3. Les manuels scolaires palestiniens qui datent de la période d’Oslo fournissent un autre exemple du fait que le plan de partage a été « repensé » : dans une série de manuels scolaires publiés en 2000, la Déclaration d’Indépendance de 1988 a été promue au rang de seul document « canonique » que les élèves étaient requis d’apprendre par coeur et de réciter dans les cours d’éducation civique. Cela, et non la charte nationale palestinienne, son contraire en termes d’acceptation du principe du partage.
Ce ne sont que trois exemples parmi beaucoup d’autres.
Les faits tels qu’ils sont présentés par le professeur Avineri dans son second article consacré à « l’initiative saoudienne » ne sont pas exacts non plus. La proposition saoudienne ne contient nulle part une condition préalable que les Arabes exigeraient d’accepter. Le mot « ayda » (le « si » conditionnel en arabe) est totalement absent du document. En revanche, on trouve le mot « indaïd », qui signifie « simultanément ». Cela signifie qu’en même temps que les principes « territoriaux » arabes seront acceptés, les exigences d’Israël concernant la « paix », la « normalisation » et « la fin du conflit » seront acceptés.
Dès son introduction, l’initiative saoudienne souligne qu’il s’agit d’un processus « parallèle ». De plus, le document parle d’une « solution au problème des réfugiés palestiniens qui devra être mutuellement acceptée ». « Mutuellement » signifie par les deux parties, Israël et les Palestiniens. Comment parvenir à se mettre d’accord sur quelque chose sans mener des négociations? Et s’il y a bien une condition qui est stipulée, c’est celle qui dit qu’en réalité, la solution aux problèmes des réfugiés palestiniens devra être « mutuellement acceptée », ce qui élimine de fait toute possibilité que cette solution comprenne le « droit au retour » dans le territoire israélien.
La mention de la nécessité d’une « solution mutuellement acceptée » crée une nouveauté dans l’interprétation arabe de la résolution 194. Le choix offert entre l’indemnisation et le retour, choix mentionné dans cette résolution, a été retiré aux individus et subordonné aux accords diplomatiques avec Israël. Ainsi est-il mis un terme à la possibilité de retour en territoire israélien.
C’est exactement dans ces termes que cette innovation a été expliquée par l’Egypte, la Jordanie et le président Mahmoud Abbas.

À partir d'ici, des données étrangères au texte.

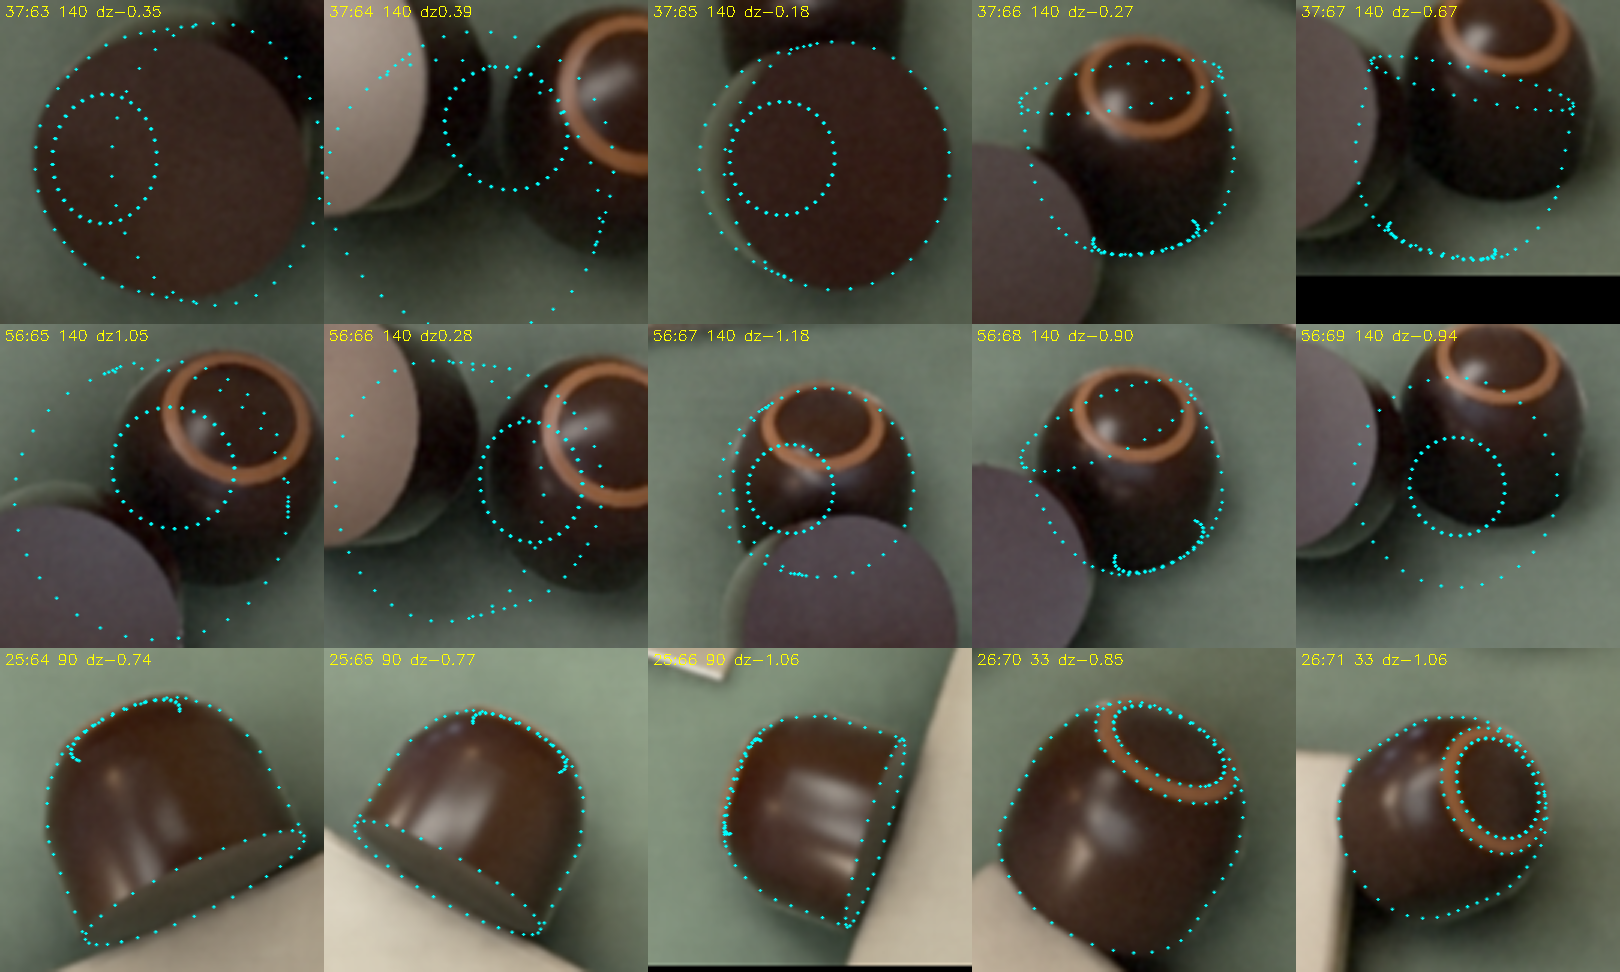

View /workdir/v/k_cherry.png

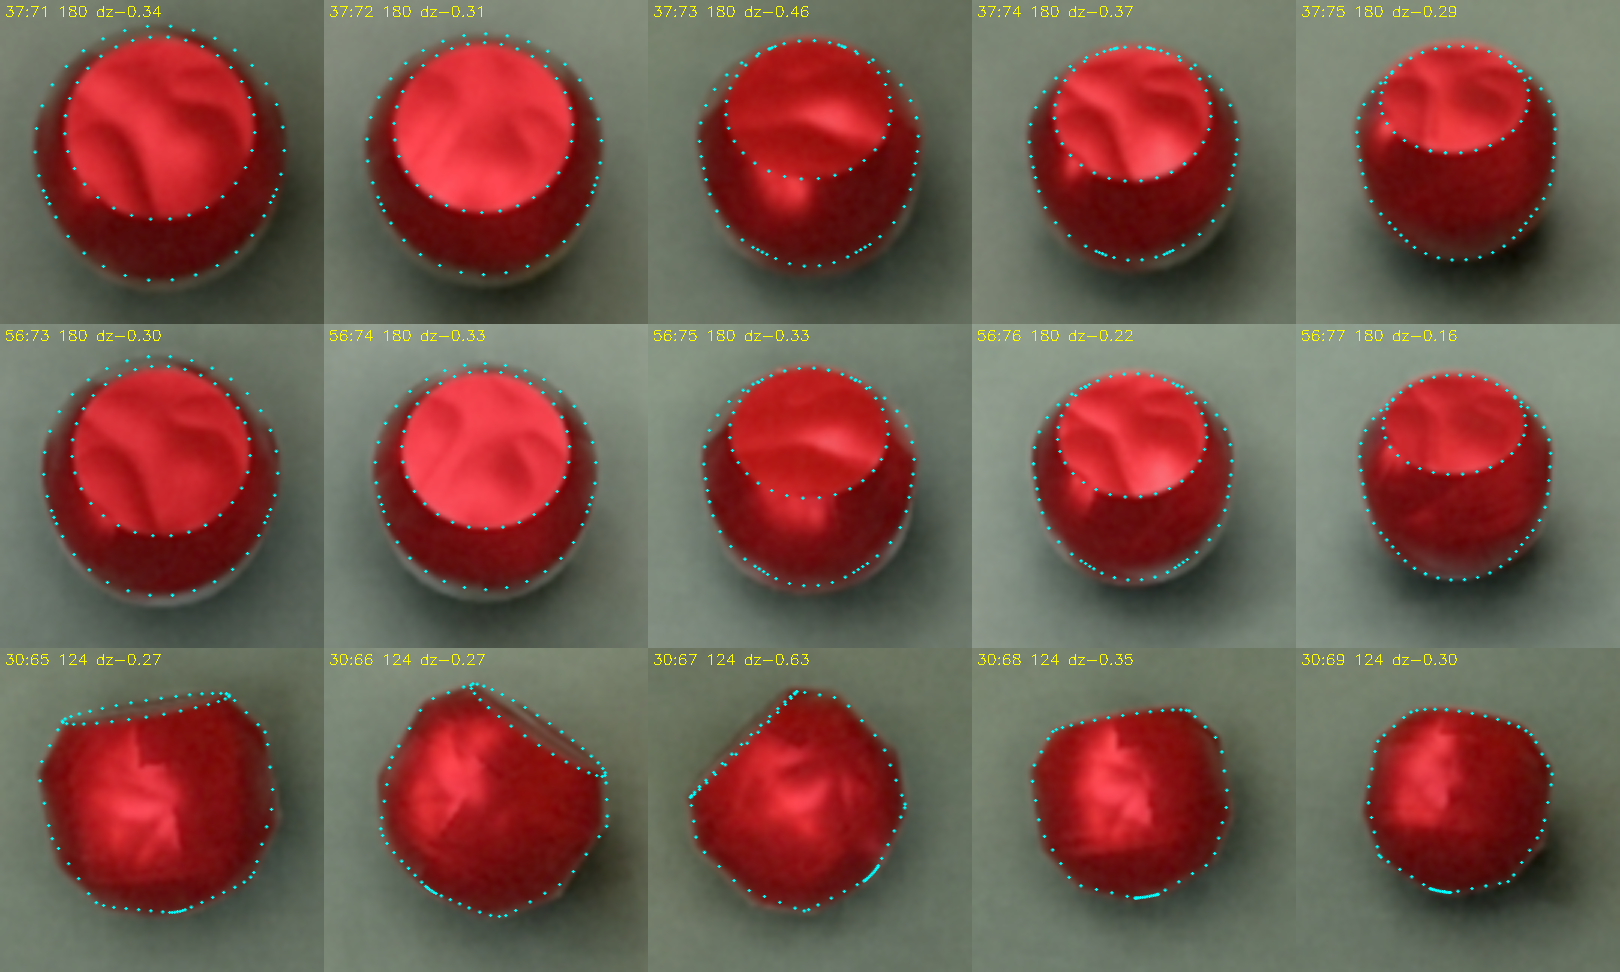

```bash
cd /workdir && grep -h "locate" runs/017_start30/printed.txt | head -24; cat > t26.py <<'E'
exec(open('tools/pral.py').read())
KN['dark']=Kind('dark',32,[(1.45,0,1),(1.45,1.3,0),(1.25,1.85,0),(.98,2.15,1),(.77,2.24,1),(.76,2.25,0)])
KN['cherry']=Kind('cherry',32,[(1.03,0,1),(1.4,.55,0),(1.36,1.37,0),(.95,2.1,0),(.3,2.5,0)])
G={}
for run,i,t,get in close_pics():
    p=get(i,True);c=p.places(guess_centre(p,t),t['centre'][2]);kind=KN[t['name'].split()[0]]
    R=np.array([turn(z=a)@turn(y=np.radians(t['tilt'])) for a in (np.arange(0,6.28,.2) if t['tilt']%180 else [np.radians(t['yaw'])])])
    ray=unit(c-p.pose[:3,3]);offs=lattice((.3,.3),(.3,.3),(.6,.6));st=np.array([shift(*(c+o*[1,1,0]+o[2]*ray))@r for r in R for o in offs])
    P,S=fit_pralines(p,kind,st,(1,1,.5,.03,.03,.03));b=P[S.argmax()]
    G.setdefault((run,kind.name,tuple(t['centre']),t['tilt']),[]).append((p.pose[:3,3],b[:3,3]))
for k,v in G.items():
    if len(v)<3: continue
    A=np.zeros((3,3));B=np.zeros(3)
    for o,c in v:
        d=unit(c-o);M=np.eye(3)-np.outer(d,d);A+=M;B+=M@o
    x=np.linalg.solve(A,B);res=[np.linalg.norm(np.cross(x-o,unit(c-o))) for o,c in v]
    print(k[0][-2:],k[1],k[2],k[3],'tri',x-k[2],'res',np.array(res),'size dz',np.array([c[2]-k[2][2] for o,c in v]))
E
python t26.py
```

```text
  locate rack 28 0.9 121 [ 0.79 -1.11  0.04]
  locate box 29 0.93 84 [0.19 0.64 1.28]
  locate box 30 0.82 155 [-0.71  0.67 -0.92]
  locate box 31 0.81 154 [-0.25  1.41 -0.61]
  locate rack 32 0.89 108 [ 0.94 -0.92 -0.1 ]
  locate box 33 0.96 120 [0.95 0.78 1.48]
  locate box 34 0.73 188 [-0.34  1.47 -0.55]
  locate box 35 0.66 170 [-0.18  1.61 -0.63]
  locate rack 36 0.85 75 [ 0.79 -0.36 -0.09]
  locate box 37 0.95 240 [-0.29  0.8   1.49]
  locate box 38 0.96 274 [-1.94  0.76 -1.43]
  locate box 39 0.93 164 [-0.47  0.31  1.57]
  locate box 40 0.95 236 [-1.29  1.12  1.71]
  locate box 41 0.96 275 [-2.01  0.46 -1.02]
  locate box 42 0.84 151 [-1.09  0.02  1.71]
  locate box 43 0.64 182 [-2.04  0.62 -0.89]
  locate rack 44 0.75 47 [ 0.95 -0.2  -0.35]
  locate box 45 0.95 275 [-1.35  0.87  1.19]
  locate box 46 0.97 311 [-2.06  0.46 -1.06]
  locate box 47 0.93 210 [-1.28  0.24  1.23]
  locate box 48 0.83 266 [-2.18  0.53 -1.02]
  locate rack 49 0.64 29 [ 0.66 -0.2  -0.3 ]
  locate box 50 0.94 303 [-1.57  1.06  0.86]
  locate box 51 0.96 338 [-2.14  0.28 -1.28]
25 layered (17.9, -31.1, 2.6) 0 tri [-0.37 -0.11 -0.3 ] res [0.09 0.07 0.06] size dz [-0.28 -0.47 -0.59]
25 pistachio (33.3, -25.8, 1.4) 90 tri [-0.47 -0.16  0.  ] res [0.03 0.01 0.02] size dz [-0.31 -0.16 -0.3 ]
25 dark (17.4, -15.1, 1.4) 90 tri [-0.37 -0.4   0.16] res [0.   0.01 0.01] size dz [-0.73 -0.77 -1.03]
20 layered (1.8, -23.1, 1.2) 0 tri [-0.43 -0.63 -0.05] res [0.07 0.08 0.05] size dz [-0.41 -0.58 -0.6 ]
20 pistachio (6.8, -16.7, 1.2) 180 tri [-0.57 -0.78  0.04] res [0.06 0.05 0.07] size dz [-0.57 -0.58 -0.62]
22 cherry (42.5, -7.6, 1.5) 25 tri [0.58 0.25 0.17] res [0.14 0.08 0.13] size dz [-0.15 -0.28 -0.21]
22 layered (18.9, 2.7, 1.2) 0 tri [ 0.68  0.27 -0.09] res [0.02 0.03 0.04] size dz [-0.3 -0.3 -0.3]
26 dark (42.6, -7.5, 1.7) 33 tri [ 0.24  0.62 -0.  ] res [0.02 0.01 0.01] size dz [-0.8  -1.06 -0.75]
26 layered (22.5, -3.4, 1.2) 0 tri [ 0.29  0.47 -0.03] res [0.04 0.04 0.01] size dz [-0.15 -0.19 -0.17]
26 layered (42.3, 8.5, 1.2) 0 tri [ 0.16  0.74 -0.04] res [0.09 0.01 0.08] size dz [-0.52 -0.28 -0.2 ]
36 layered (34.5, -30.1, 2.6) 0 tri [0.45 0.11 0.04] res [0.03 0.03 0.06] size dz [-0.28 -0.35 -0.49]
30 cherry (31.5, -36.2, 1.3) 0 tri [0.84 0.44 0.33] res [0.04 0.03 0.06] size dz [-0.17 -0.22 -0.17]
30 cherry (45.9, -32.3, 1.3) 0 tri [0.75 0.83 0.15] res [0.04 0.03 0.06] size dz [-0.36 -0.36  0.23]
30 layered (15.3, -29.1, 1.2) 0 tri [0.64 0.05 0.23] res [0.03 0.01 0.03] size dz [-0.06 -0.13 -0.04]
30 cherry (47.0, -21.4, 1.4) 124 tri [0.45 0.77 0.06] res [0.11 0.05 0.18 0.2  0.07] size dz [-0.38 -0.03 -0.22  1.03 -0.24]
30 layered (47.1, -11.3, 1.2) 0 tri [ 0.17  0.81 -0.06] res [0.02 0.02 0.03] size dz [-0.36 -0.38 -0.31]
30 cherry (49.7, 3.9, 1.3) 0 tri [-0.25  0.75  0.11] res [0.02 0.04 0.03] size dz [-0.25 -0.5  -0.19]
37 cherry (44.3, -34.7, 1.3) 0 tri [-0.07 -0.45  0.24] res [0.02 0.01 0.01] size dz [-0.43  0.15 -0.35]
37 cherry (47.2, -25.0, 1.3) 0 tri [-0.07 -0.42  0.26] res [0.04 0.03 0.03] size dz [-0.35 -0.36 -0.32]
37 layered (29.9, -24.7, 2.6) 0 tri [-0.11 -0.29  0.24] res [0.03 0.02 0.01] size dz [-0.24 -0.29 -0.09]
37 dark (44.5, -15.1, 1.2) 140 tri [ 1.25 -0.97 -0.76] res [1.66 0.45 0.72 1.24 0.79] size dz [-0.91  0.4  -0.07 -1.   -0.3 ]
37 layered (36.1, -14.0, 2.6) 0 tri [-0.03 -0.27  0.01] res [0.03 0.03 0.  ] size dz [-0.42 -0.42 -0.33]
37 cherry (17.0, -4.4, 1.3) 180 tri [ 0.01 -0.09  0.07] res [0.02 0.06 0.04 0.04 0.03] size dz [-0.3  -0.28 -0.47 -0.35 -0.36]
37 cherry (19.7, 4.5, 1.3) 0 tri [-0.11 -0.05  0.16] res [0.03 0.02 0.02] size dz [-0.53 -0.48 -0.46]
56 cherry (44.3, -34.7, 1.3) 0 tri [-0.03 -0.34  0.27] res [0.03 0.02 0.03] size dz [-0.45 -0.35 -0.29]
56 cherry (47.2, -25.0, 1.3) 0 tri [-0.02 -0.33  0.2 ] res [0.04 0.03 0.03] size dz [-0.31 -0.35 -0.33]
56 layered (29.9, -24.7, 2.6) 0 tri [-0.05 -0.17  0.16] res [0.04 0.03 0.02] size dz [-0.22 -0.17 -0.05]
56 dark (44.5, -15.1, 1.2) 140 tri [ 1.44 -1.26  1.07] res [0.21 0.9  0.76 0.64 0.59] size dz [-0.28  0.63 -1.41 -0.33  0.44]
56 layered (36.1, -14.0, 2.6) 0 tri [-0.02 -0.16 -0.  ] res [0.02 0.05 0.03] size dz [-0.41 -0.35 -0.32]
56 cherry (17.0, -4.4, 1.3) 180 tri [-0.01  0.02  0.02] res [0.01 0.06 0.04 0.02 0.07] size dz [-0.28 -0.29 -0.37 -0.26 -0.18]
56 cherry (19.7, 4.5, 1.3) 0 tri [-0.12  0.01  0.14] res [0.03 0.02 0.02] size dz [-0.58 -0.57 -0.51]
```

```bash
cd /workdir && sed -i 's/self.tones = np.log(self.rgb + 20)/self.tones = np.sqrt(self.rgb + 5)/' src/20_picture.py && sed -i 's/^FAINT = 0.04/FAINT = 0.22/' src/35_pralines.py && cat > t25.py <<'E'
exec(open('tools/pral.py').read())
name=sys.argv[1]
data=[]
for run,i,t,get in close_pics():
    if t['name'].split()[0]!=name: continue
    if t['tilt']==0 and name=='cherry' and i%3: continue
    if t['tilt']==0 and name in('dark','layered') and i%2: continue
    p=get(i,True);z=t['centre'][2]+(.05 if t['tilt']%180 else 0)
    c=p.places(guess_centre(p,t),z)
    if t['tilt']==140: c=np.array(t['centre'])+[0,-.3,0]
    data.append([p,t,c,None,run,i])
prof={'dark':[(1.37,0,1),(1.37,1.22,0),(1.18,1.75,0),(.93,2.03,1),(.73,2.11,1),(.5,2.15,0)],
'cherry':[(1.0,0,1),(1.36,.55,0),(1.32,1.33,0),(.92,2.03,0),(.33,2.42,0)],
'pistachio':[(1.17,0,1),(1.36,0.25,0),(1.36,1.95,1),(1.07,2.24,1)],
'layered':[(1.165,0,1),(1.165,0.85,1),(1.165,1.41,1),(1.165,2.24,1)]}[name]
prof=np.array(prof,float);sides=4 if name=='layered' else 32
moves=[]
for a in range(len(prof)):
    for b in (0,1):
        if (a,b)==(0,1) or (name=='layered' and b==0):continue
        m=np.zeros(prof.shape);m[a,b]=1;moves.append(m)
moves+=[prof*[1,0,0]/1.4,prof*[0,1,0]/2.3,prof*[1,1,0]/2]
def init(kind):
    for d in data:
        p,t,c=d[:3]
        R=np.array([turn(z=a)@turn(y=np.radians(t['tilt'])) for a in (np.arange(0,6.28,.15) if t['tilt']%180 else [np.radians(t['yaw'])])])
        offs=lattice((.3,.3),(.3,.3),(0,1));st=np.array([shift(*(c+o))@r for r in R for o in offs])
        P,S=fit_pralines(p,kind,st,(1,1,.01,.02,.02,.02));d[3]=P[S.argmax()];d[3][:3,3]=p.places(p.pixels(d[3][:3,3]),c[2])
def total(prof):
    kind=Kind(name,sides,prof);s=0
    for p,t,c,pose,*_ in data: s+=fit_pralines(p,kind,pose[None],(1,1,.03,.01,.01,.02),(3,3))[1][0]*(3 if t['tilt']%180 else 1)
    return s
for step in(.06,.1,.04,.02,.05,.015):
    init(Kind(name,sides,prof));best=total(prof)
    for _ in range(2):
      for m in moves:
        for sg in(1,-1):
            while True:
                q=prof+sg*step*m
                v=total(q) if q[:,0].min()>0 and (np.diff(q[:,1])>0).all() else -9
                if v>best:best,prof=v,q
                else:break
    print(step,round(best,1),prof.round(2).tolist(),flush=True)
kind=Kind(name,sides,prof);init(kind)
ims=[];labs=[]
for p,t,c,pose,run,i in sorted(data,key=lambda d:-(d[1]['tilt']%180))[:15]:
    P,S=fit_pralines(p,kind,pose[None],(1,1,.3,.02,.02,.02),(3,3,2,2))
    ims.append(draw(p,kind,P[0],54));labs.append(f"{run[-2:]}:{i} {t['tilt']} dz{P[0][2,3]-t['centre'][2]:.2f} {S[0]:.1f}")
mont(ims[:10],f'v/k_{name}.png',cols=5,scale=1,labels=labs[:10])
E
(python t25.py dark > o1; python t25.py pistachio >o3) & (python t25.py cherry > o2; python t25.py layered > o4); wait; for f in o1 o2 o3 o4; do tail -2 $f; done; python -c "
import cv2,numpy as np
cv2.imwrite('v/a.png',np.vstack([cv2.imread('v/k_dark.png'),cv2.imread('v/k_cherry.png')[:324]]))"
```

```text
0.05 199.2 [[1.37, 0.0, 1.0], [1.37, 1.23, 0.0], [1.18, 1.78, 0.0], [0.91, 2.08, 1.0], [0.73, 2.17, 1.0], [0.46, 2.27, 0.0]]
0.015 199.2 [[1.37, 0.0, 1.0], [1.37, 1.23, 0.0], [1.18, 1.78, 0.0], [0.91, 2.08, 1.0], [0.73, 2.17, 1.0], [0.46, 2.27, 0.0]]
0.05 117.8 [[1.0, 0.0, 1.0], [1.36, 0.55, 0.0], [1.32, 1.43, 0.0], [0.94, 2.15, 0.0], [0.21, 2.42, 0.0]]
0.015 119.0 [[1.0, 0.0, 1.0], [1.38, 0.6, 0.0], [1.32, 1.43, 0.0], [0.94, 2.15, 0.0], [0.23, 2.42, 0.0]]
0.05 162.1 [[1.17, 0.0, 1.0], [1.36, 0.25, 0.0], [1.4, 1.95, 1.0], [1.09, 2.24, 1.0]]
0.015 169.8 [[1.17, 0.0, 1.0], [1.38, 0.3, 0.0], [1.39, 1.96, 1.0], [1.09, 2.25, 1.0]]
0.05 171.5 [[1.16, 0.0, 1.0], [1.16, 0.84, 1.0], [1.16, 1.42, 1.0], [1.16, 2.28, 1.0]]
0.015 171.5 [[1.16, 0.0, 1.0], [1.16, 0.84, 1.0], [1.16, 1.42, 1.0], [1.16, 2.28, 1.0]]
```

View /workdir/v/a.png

Et c’est exactement comme cela que l’a comprise que la Hamas, qui l’a fortement combattue, allant jusqu’à la qualifier de « trahison ».
De plus, contrairement à ce qu’écrit Avineri, l’absence de l’exigence traditionnelle d’évacuation de toutes les colonies juives des territoires (exigence toujours réitérée jusque là dans tous les plans arabes précédents, tel le « Plan en 8 points » du roi saoudien Fahd en 1981) crée une marge de manoeuvre diplomatique qui pourrait déboucher sur des échanges de territoires et des ajustements mineurs de frontières.
Je ne dis pas qu’Israël doit adopter « l’initiative arabe » comme les Tables de la Loi, mais nous devons la considérer telle qu’elle est. Et, telle qu’elle est, elle incarne un changement important dans la posiition collective arabe. On ne peut pas à la fois blâmer les Arabes d’avoir refusé le plan de partage et chercher à le nier quand on constate qu’ils sont prêts à l’adopter.